Burying it I can understand but the time frame, the geology, the politics.... Seems like a slightly polished version of dumping it in the oceans.
The subduction zone seems tricky as this is not a rapid process, is deep under water and involves very high pressues. How do you contain and monitor the stuff for so long?
Launching it into the back of the sun has long been my personal favourite and was my top choice for a Millenium Project worthy of an advanced species. (Sadly we built a big tent instead, but then we are only an advancing species.)
That's lawyers, surely?
"Ask a housewife how much two and two is, and without hesitation, she'll tell you it's four.
"Ask an accountant and he'll say 'I'm fairly certain, but let me run through those figures once more.'
"Ask a doctor and he'll think about malpractice, and say 'I'm fairly sure that at the very least it's three.'
"Ask a lawyer and he'll lock the doors and draw the curtains, and whisper 'How much do you want it to be?' "
"We shouldn't research nuclear power because it's old and 1950s-ish. Wind turbines are so much sexier and now. It's like wind turbines ate a Zeitgeist or something."
Wind turbines are only a technology we threw into the dustbin of history 150 years ago as soon as a 1% efficient steam engine could be got working.
"...we threw into the dustbin of history 150 years ago as soon as a 1% efficient steam engine could be got working..." But the reason we discarded water and wind was that it tied factories near the sources. The owners and managers did not want to travel from the factories to the cities and their wives wanted the social scene in town. Since the advent of the electrical grid that is no longer relevant.
I am pro nuclear but facts are facts. And there are likely to continue to be places on Earth where wind and water are ideal to power stuff. High aloft wind power looks very promising. Enormous energy up there, especially in the jet-stream. Solar? Well, it is as good a solution as any where there is no grid. Small plutonium "batteries" are perfectly viable power off the grid for decades but in this day and age people can't be trusted with the stuff. If they could, we could have totally safe nuclear cars in a snap. Pellets can be coated in thick strong noncorrosive metal no radiation would ever leave it, just heat conducted powering a Stirling engine. Propeller aircraft could fly indefinitely.
I don't think we should continue with the old tech nuclear when Thorium and depleted uranium look so promising. There are doubtless other possibilities as well. Crazed leaders of numerous small countries can't be trusted with current uranium reactors and most larger countries can't be either.
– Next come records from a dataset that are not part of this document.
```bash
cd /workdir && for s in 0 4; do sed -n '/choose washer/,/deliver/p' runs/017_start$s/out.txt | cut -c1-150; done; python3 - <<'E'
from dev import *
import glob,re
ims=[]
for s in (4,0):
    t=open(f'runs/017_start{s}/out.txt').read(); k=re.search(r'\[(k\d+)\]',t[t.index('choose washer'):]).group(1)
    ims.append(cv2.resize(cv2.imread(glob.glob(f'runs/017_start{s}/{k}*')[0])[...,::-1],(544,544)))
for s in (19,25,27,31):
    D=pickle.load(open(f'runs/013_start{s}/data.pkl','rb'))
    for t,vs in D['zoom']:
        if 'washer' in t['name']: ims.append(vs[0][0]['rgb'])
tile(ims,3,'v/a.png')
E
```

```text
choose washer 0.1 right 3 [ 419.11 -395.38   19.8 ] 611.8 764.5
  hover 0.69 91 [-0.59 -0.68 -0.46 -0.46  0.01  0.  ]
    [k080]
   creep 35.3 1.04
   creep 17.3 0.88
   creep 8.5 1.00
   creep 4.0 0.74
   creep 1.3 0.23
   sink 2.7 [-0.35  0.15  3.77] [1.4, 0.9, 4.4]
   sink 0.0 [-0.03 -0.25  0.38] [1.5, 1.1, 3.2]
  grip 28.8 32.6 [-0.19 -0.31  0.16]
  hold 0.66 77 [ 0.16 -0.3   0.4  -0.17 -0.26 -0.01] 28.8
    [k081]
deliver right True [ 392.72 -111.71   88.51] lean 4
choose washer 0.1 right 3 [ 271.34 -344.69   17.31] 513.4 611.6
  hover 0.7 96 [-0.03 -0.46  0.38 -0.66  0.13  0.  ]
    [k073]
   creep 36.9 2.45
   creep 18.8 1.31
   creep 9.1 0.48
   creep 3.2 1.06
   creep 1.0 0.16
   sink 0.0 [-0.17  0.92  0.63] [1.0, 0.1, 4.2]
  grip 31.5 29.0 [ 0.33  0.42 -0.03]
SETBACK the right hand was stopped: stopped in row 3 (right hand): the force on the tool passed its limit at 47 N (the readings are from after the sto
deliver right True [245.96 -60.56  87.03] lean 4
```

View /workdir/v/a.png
If we can't trust individuals to have nuclear cars when the pubic is policed how can we trust governments who have considerably more resources and are not policed, to use nuclear power in an ethical way?
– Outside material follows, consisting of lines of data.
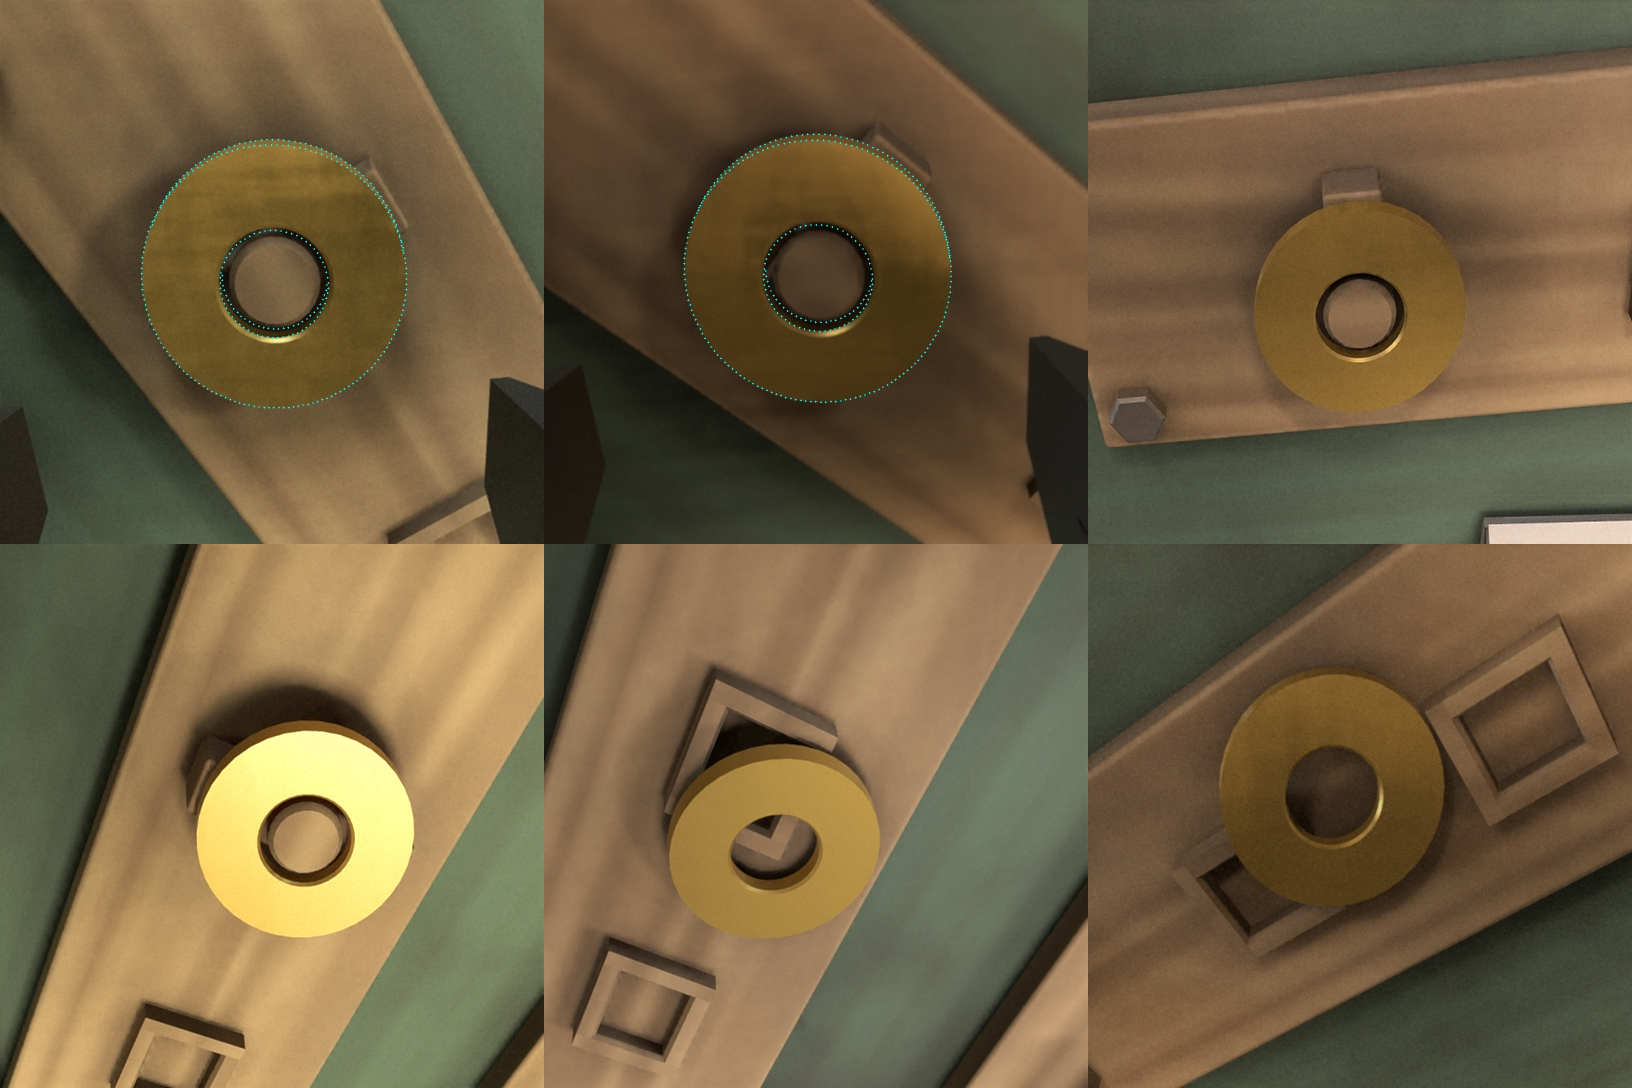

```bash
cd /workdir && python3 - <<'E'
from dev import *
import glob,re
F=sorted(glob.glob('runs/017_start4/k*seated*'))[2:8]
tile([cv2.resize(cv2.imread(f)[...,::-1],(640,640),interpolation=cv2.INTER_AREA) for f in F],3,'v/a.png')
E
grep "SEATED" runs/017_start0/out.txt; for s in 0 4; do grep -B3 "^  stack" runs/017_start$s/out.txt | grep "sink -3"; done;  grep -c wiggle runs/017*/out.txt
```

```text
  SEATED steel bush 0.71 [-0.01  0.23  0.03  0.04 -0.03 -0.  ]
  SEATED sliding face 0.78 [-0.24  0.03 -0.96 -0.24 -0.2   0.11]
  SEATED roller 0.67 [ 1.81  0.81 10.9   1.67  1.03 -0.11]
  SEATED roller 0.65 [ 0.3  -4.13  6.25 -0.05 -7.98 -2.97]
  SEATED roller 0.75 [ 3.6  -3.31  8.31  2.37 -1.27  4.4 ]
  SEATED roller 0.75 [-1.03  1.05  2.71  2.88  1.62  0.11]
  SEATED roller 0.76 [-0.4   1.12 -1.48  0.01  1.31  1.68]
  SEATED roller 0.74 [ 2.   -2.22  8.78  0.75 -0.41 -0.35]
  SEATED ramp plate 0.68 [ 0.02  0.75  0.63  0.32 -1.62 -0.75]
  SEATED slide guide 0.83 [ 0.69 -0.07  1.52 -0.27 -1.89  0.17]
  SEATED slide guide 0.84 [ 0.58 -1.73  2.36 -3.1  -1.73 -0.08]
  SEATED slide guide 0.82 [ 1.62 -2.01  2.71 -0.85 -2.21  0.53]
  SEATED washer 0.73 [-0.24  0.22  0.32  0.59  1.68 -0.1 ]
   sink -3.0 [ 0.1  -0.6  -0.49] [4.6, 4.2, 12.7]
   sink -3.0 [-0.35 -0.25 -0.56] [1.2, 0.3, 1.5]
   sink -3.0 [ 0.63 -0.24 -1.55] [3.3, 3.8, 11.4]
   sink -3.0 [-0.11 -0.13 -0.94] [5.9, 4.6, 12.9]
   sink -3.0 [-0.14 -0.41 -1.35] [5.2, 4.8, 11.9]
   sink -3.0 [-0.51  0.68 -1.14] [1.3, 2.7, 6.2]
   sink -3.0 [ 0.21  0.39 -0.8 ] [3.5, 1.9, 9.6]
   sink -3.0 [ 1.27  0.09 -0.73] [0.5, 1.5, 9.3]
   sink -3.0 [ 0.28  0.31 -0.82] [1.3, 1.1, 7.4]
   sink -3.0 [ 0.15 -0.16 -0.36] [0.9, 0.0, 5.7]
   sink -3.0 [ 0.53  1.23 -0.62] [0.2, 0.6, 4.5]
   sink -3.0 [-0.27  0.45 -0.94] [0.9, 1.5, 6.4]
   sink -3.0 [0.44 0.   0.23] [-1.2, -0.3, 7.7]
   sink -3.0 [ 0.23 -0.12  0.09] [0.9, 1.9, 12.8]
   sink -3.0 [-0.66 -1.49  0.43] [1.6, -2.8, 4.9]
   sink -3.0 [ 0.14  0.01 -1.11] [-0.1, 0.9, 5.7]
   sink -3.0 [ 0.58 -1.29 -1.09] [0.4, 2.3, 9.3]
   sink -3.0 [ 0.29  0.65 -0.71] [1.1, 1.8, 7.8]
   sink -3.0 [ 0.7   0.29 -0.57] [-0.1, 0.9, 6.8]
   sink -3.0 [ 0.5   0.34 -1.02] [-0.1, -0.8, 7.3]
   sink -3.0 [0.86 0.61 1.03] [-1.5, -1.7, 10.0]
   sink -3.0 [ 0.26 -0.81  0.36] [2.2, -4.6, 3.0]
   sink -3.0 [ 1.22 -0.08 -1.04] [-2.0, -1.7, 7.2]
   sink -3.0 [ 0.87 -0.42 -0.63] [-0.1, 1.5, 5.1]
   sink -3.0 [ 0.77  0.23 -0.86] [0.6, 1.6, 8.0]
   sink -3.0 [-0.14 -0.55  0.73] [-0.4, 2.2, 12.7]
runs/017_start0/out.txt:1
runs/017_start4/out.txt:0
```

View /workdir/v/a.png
And let's say the US and perhaps some other first world countries go nuclear and it works just fine giving us an economical advantage over other countries...those other countries are not going to back down from pursuing the same technology to compete, to be seen as respectable, and other reasons. It would be impossible to stop them and look repressive and hypocritical.
In an nutshell, you've just expressed the typical pro-nuke argument, and you think you are ever so superior to those ever-so-foolish anti-nuke people.
You say that we don't want "cheap, abundant, energy". This is absurd, because nuclear power isn't really isn't all that cheap. There are all sorts of costs that they want to wish away, such as decommissioning, the environmental damage from mining and processing radioactive ores, and the huge, government subsidized costs when a nuclear plant goes bad.
We were told we were foolish to believe that nuclear accidents couldn't happen with all the safeguards and backup systems... but now that it has several times now, the utterly amazing argument is being made that an occasional massive blowup like Fukashima / Chernobyl / Three-Mile Island ... is not really all that bad.
Mr Lewis is hardly is any expert about the hazards of the massive amounts of radiation released at Fukashima to justify his opinion of just how minimal the effects are going to be over the next few years, and for the thousands of years the long-lived radionucleotides spread so far and wide will be polluting the environment. Most scientists expect that there will be a many hundreds of extra deaths from the resulting pollution, but spread over such a large area that it will be difficult to trace them. So it's extremely disengenuous to claim that there are no deaths associated with Fukashima.
Nuclear power isn't even all that green even if you wish away all of the radioactive danger ... the whole process of building massive structures to process fuel, house reactors, and so on emits vast amounts of greenhouse gases.
Wind power, even without subsidies are becoming cheap enough to compete with fossil fuels. The cost of solar and other green power is continuing to decline as new technologies, and economies of mass production result in lower costs and increased efficiencies.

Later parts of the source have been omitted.